彼女が使える魔法で実用レベルに達するものは、身体能力の強化と、飛行、触れたものを固くする硬化の三つだけ。
ただし、彼女の硬化はアヌンナキの繰り出す神器の攻撃すら防ぐほどの強度を持っている。
由香は仲間のムツキに手を出すなと言ったが、私はミ・ミカに任せっきりにしておくつもりは無い。
弓を引き絞る。
私の神器は弓、そして矢は魔法だ。
弓を引くと、白い光が矢の形となって矢つがえられる。
「私はこの手でお前をぶち殺すッ!」
『指向性光線』
背後で私が魔法を使おうとしているのを察したミ・ミカは、先ほどのムツキと同じようにあえて由香の槍を受け、敵の力を利用して距離を取る。
弓から閃光が放たれ夜空を一閃する。
私が放った魔法の一つは光。
わかりやすくいうと高出力のレーザー砲だ。
文字通り光速で迫る閃光を信じがたいことに由香は回避してみせた。
バケモノじみた反射神経、お世辞抜きで驚愕に値する。だが……。
「レーザーを三本、時間差をつけて扇状に放つ。なかなか性格が悪いですね」
複数に分けて放ったレーザーの一本がわき腹をかすめた。
高熱で皮膚を焼き切られ、由香は腹からボタボタと血を流している。
「違う次が本命なのだッ!?」
ムツキが悲鳴をあげながら由香の正面に躍り出る。
私は弓を引き絞り、次の魔法の用意を完了している。
今度は三本に拡散なんて生ぬるいことはやらない。
一本に収束した最大出力のレーザーであいつの頭をぶち抜いてやる。
私は由香めがけて必殺の一撃を放つ。
「やらせないのだ!!」
ムツキは屋上に貯まった水に身を浸すと、その身体を燃え上がらせた。
ボフ!!
ムツキの周囲から白い煙が立ち上り、直後屋上全体を巻き込む大爆発が起こった。
濃密な水蒸気が屋上全体を包み込み、一メートル先すら確認できない白い闇が訪れる。
「なんですかこれ!?」
「水蒸気爆発ッ!」
屋上に貯まった水が高温をまとったムツキに触れたことで、一度に大量の水蒸気が発生、急激に体積が増えた水が周囲の気体を押しのけることで疑似的な爆発が発生したのだ。

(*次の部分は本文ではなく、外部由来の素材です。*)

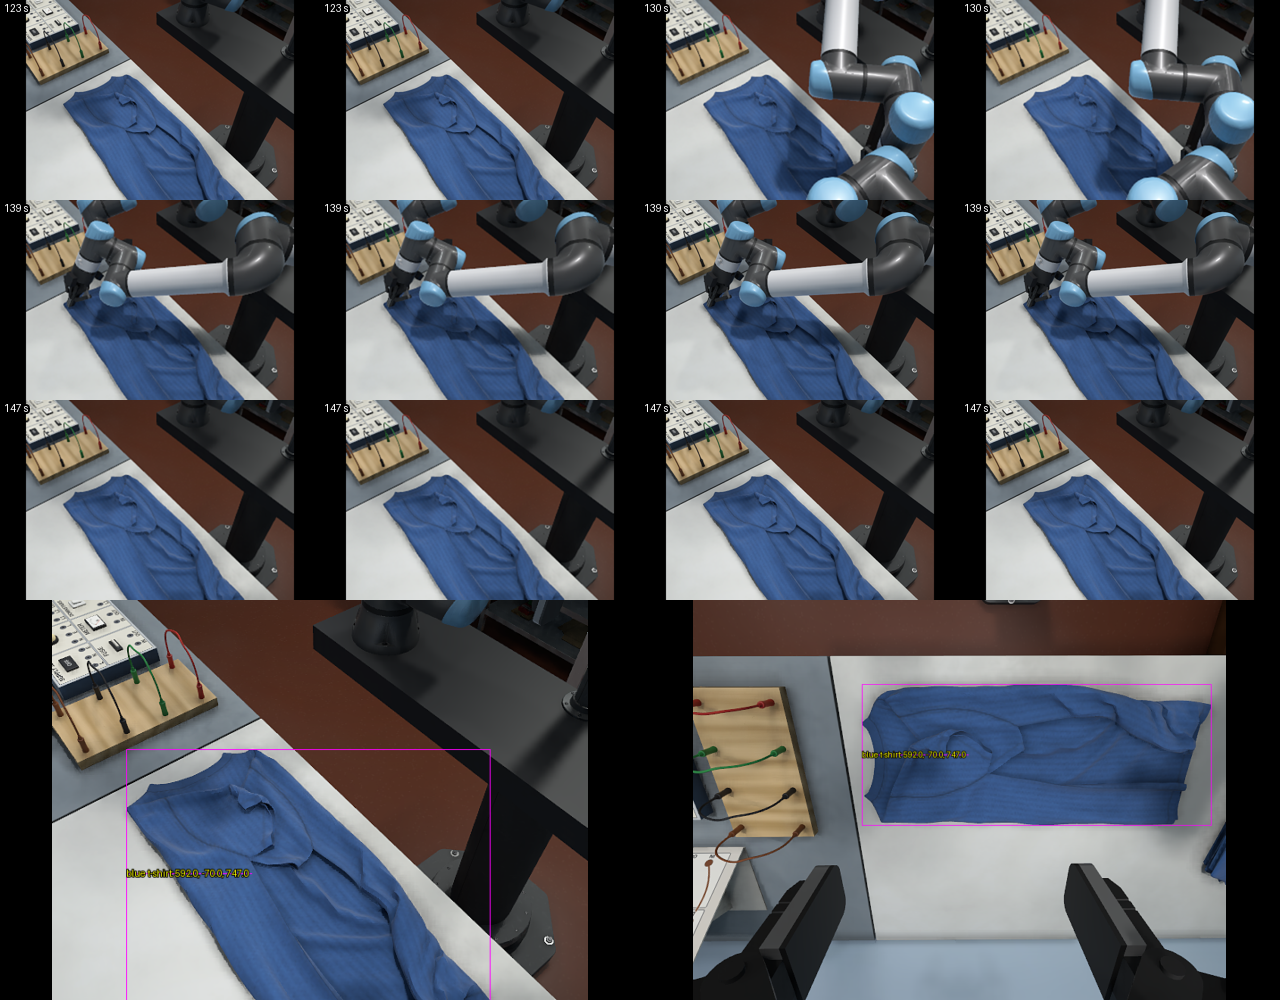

やられた、私のレーザーはこんな濃密な水蒸気の中では威力が激しく減衰してしまう。
白い煙が晴れたあと、ピンピンしているムツキと由香の姿が見えてくる。
「ミスったわ、高位の炎使いがいたようね」
ムツキと呼ばれる焼き鳥、アヌンナキに仕えているだけあってタダ者ではないらしい。
「一分経ちましたね――ムツキ、撤退しましょう」
「あいつのことはいいのか?」
「致し方ありません。あとは、弓使いさんにお願いしましょう」
由香は飛行魔法を使い、ムツキと共に宙に浮かび上がる。
「逃がすと思っているの!?」
「思ってますよ。そこに倒れてる天原君、ほっといてもいいんですか?」
「お前が言うな!」
由香が地面に倒れたお兄ちゃんを指さすのを見て、私は地面に転がっていたコンクリートの欠片を投げつけた。
由香はコンクリートの欠片をヒョイっとかわすと、空の彼方に飛び去ってしまった。
初めての戦闘シーンです。
作者の性格だと思うんですが、魔法の仕様がいちいち理屈っぽいです。